Donnerstag, 23. Mai 2024

Der Rattenfänger, neu erzählt

Eines Tages kam ein Fremder in eine kleine, unauffällige, für nichts besonders bekannte Stadt und bot den Bewohnern seine Hilfe an. Er hatte gehört, dass die Stadt schon seit geraumer Zeit unter einer Plage litt – Ratten hatten sich in rauen Mengen breit gemacht, und die Bewohner (die den Aberglauben nicht scheuten), sahen darin ein dunkles Vorzeichen, vielleicht einen Fluch, sie beteten dagegen an, doch es half nichts.

Der Fremde, ein Nagetierexperte, sah dagegen die Gefahr einer Seuche und bat um Erlaubnis, sich um die Ratten zu kümmern. Die Bewohner waren skeptisch (sie waren gegenüber allem Fremden skeptisch), doch in ihrer Not willigten sie ein und versprachen dem Mann eine reiche Belohnung, sollte er die Nager tatsächlich aus der Stadt bekommen.

Ohne Zeit zu verlieren, machte sich der Fremde an die Arbeit, er holte sein Instrument aus dem Koffer und bediente die Tasten. In jahrelanger, akribischer Forschung hatte er herausgefunden, dass die Nagetiere auf eine bestimmte Tonfolge hypnotisch ansprachen und ihrer Quelle folgten; das Lockinstrument war mit Lautsprechern an seinem Wagen verbunden, und so gelang es, sämtliche Ratten auf die Ladefläche zu treiben und aus der Stadt zu führen, in ein weit entferntes Forschungszentrum, wo ihr Verhalten weiter untersucht wurde.

Als der Fremde zurück in die Stadt kehrte, um sich seine Belohnung abzuholen, schlug ihm jedoch nur Ignoranz und Ablehnung entgegen. Dass er die Bewohner und ihre Kinder vor einer Epidemie bewahrt hatte, schien kein Mensch mehr zu glauben. Auch an eine versprochene Belohnung wollte sich niemand mehr erinnern, und diese technischen Spielereien des Fremden wolle man hier nicht noch mal sehen. Nach Meinung der Bewohner wäre die Plage von ganz allein weggegangen, da sie lange und fest genug dafür gebetet hatten.

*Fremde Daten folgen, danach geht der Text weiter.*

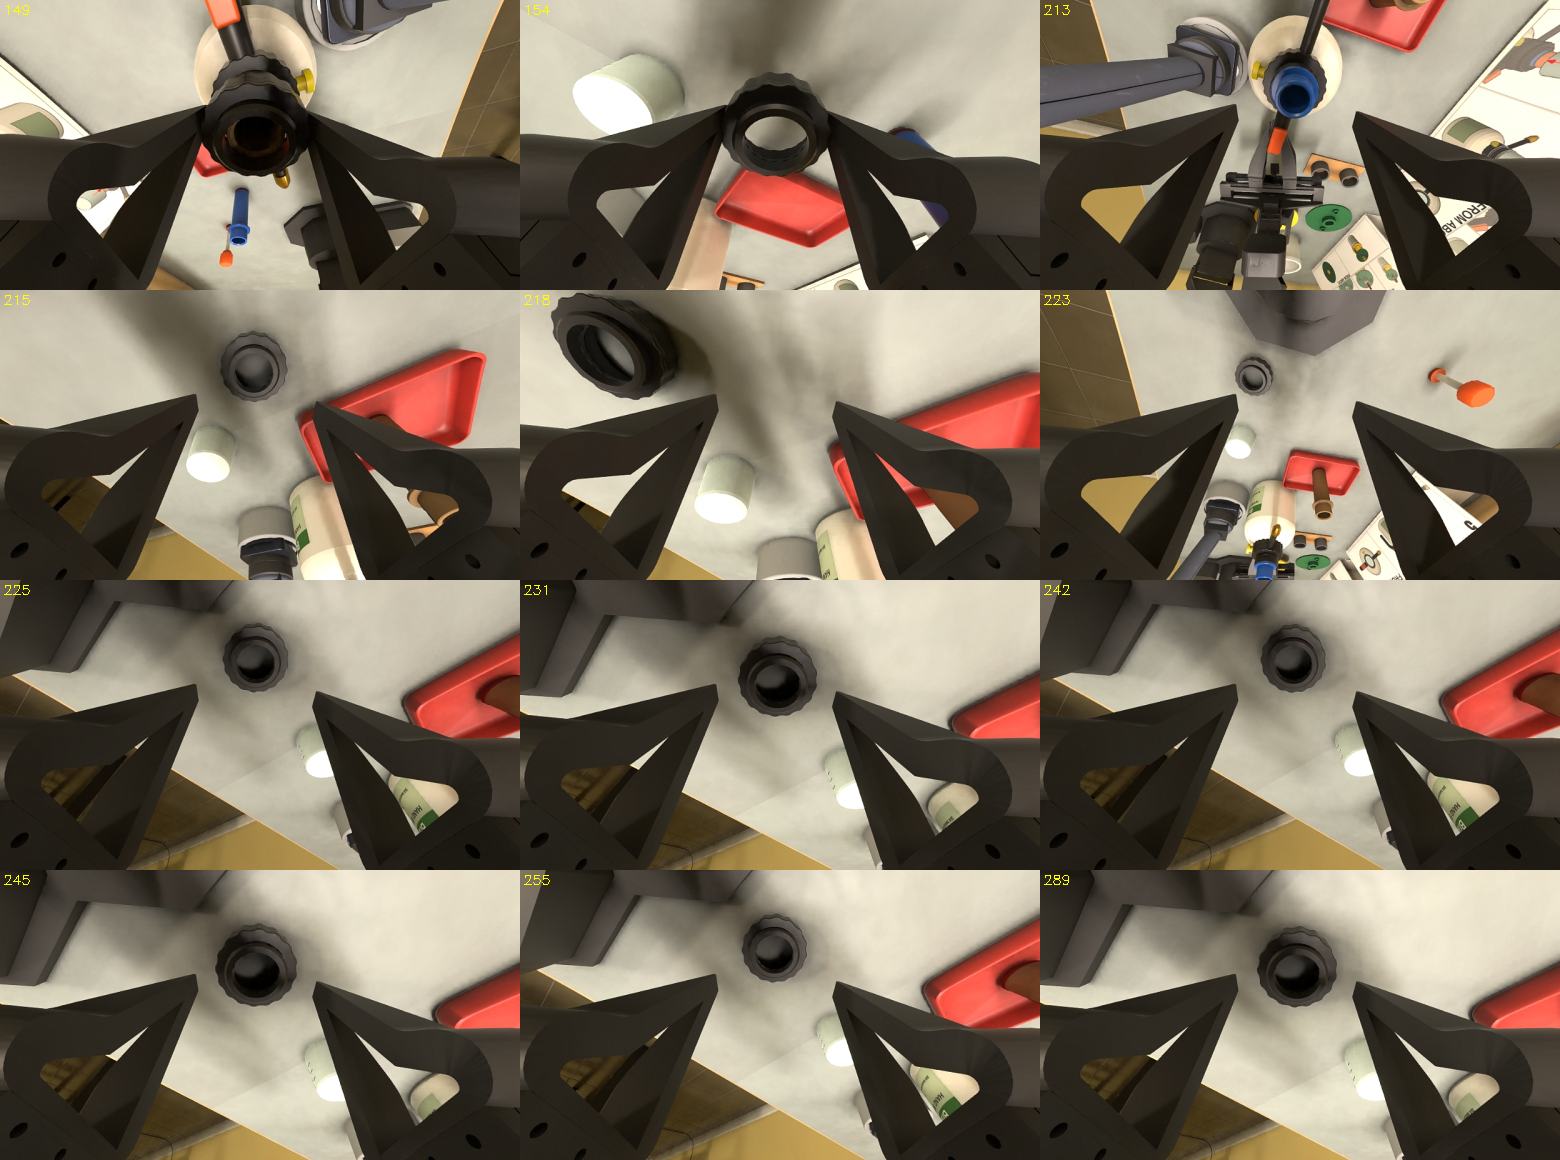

Der Fremde war entsetzt; die Leugnung aller Tatsachen, die kollektive Lüge, der fehlende Dank, das alles erschauderte ihn. Und in dem Moment verstand er, dass die Stadt verloren war. Wer in so einem Klima aufwuchs, hatte keine Aussicht, keine Chance auf ein gesundes, aufgeklärtes Leben. Er dachte an die armen Kinder, ihre Zukunft, er war besorgt. Und er beschloss, zumindest sie zu retten, vor den eigenen Eltern, denen nicht mehr zu helfen war.

Wochen später, als die Bewohner in der Vorbereitung für das alljährliche Fest steckten und sich niemand um die Kinder kümmerte, kam der Fremder wieder und versprach den Kleinen, sie von hier fortzuschaffen. Heimlich brachte er so viele von ihnen wie möglich auf die Ladefläche seines Wagens und fuhr sie aus der Stadt, brachte sie in eine sichere, weit entfernte Einrichtung, wo man sich liebevoll um sie kümmerte, und nach und nach ans Licht kam, was in der Stadt zu lange verborgen blieb.

Der Fremde war danach nicht mehr gesehen. Es heißt, er litt unter dem Wissen, dass er nicht alle retten konnte; denn ein paar Kinder blieben in der Stadt zurück; sie waren bereits blind und taub für jede Hilfe, und unvermeidlich würden sie das Verhalten ihrer Eltern übernehmen, würden es den eigenen Kindern weitergeben, und auf ewig würde die Stadt kaputt und verlogen und skeptisch gegenüber allem Fremden bleiben.